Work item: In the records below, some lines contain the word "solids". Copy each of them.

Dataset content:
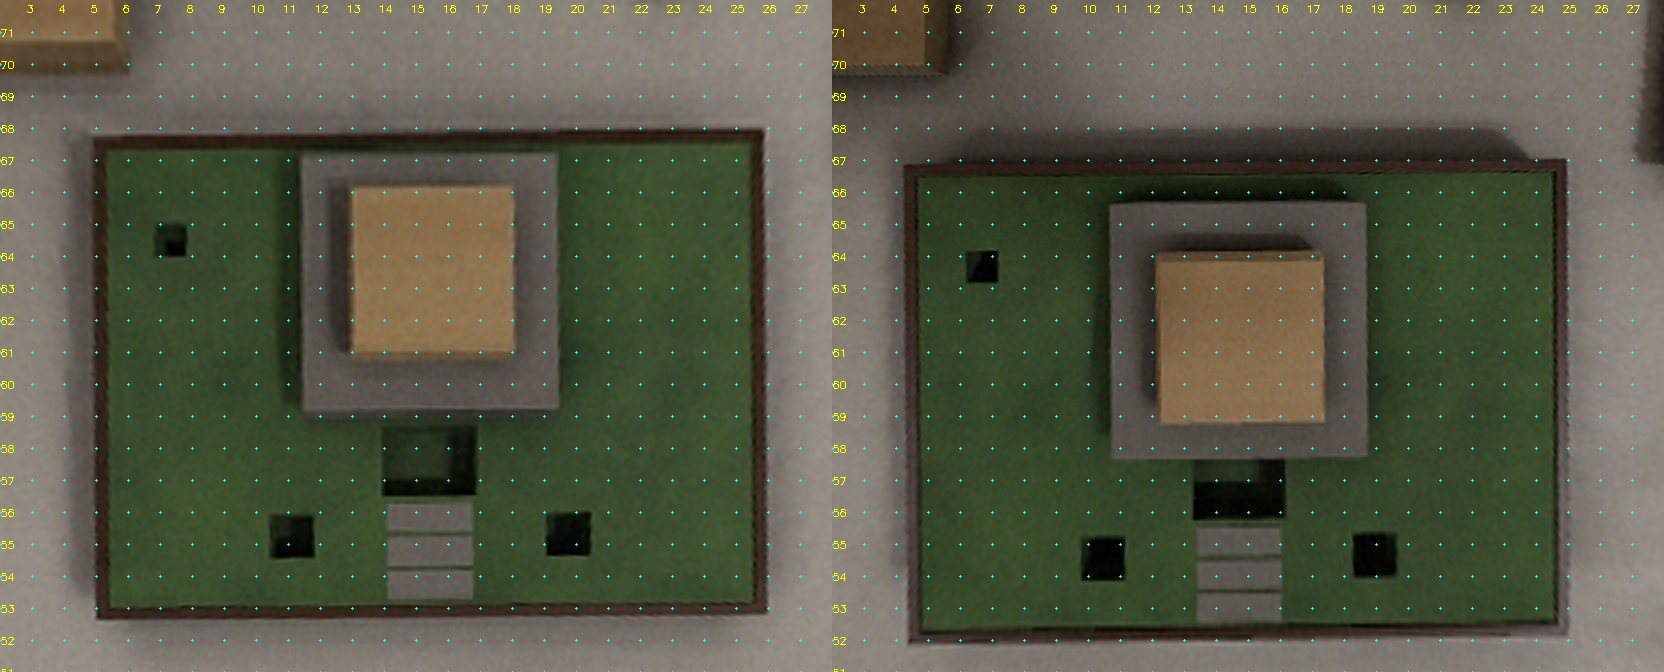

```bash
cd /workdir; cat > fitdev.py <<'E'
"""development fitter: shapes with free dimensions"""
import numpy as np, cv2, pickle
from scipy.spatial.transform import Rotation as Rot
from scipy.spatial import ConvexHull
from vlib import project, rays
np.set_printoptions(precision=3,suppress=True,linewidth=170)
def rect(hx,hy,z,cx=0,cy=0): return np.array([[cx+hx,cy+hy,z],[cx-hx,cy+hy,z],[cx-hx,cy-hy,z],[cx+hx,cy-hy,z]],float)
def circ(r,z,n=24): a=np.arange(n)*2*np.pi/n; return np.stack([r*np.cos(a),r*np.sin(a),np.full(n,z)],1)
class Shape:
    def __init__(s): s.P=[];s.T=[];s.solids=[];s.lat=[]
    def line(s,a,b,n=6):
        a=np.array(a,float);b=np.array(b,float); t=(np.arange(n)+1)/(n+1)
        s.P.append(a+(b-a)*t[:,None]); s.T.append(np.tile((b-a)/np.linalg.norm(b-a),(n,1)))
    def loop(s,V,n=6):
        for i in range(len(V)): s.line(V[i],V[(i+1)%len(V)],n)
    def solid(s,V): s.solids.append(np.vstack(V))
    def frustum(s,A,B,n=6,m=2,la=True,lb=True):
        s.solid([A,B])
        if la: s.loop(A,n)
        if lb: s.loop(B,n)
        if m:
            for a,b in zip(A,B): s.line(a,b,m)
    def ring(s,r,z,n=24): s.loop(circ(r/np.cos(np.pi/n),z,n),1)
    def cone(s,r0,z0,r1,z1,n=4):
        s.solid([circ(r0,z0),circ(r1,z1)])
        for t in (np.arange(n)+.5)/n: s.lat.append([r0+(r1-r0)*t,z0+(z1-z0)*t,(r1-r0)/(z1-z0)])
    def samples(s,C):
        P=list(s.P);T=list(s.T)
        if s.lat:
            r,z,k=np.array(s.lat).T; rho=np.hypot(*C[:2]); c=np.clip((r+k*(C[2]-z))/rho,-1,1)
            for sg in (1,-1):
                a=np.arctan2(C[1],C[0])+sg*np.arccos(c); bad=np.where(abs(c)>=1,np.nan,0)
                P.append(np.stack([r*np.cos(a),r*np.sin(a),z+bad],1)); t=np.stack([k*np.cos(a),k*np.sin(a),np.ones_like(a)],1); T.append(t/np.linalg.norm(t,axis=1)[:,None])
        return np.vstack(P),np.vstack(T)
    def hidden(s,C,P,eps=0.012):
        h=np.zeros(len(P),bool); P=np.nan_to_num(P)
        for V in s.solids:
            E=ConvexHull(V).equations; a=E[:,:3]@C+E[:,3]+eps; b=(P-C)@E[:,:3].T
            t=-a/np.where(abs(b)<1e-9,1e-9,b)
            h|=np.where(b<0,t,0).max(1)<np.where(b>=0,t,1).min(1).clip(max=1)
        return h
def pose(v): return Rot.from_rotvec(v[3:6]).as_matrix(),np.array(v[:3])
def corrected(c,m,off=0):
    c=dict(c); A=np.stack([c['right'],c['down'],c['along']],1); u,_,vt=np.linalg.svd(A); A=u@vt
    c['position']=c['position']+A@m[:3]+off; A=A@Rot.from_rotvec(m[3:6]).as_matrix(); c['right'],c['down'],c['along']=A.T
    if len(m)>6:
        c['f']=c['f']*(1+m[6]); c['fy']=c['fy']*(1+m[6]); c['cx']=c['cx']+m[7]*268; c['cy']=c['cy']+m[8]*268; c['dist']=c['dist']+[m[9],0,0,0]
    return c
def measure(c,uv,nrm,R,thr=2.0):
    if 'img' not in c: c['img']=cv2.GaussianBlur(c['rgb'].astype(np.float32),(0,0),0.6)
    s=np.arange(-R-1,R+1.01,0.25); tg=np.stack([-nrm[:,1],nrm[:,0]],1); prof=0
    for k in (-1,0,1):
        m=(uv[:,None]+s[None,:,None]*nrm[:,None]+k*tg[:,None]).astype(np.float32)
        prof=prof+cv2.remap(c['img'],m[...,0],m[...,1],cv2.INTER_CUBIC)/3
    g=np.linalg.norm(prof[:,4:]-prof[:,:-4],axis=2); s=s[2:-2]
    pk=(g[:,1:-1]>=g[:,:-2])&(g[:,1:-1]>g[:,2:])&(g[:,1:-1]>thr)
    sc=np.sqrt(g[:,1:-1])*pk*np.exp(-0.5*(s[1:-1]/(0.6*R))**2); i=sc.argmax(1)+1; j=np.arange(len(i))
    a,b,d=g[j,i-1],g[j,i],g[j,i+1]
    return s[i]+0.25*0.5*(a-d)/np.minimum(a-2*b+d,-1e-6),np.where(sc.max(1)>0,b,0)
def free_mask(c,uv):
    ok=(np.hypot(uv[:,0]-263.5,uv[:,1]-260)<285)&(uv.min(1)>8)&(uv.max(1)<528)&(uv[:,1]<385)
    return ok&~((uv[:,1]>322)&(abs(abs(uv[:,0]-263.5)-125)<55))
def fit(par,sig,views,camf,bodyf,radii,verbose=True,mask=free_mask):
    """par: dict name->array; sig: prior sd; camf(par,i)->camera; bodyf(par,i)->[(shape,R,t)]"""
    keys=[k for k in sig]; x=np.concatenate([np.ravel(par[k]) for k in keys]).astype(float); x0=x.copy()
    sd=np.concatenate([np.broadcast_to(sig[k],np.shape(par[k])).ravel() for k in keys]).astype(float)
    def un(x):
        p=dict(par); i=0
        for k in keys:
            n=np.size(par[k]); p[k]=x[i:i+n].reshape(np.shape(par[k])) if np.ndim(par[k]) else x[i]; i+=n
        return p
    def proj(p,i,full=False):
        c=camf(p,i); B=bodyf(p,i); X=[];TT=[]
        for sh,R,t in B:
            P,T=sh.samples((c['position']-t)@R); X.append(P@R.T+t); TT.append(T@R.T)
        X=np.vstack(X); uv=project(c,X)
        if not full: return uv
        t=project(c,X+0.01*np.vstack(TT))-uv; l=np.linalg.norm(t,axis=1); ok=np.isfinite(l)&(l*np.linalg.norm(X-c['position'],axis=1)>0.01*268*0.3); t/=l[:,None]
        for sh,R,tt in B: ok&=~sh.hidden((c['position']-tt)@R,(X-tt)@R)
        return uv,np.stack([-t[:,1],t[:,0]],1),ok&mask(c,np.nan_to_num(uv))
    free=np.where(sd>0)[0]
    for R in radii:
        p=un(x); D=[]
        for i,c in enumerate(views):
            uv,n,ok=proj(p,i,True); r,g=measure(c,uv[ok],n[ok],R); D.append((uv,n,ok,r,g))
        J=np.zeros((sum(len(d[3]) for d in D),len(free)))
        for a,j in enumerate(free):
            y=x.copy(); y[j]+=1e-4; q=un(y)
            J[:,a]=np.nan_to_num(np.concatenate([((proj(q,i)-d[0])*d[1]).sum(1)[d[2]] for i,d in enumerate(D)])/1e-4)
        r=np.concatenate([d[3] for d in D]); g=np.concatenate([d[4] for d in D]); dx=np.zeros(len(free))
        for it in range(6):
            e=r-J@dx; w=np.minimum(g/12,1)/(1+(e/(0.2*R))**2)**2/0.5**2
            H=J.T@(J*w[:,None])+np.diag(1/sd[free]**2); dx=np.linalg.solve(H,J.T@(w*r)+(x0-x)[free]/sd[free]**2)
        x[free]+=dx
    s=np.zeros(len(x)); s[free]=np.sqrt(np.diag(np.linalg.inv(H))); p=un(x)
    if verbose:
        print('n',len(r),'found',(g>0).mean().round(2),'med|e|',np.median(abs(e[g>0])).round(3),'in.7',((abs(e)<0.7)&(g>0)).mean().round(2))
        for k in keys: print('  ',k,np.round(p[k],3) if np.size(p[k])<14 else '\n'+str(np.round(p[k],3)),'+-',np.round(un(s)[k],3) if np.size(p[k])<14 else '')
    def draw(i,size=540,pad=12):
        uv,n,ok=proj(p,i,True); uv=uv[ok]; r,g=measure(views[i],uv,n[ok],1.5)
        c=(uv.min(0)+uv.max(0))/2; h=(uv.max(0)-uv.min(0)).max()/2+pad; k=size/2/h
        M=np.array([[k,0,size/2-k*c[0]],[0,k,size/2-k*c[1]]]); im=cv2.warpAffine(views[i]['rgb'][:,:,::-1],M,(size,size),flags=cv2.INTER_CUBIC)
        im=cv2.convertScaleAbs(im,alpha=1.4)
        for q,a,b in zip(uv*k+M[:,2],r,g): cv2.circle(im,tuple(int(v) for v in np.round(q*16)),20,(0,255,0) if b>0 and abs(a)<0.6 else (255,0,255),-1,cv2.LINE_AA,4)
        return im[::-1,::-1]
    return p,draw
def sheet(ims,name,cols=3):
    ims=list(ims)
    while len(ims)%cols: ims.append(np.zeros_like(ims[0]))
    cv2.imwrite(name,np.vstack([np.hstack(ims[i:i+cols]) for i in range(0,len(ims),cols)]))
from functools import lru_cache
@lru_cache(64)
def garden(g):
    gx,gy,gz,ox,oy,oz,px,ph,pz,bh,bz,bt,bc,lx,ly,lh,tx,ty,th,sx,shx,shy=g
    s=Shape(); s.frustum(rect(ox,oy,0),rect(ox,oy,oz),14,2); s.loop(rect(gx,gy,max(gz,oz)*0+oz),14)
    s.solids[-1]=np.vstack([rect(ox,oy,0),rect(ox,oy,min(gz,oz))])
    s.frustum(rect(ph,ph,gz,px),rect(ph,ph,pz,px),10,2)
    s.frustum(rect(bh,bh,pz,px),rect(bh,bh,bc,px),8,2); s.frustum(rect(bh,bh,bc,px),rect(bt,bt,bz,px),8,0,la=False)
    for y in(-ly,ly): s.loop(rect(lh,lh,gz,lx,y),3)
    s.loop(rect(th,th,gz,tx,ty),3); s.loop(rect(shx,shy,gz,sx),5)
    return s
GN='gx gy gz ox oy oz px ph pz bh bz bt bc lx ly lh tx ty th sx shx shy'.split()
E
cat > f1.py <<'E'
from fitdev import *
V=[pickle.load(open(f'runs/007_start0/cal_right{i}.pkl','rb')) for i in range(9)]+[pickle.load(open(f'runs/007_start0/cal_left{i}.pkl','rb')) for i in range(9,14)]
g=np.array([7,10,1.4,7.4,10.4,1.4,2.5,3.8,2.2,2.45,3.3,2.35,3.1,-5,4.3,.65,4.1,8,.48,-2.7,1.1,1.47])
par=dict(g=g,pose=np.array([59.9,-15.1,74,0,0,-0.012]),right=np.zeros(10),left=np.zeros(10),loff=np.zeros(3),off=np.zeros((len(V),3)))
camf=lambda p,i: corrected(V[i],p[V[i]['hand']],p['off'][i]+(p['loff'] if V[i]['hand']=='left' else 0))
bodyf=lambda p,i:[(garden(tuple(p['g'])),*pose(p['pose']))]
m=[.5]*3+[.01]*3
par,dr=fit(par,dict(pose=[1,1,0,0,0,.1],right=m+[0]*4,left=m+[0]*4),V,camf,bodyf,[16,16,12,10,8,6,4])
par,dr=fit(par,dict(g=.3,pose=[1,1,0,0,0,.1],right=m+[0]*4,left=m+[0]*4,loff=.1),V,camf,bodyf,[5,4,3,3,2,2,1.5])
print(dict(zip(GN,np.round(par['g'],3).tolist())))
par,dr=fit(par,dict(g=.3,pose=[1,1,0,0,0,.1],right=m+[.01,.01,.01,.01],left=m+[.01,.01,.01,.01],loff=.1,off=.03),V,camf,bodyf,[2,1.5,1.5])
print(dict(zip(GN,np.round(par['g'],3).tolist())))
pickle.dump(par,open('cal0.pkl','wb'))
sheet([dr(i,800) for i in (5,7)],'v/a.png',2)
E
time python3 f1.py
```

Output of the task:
    def __init__(s): s.P=[];s.T=[];s.solids=[];s.lat=[]
    def solid(s,V): s.solids.append(np.vstack(V))
        for V in s.solids:
    s.solids[-1]=np.vstack([rect(ox,oy,0),rect(ox,oy,min(gz,oz))])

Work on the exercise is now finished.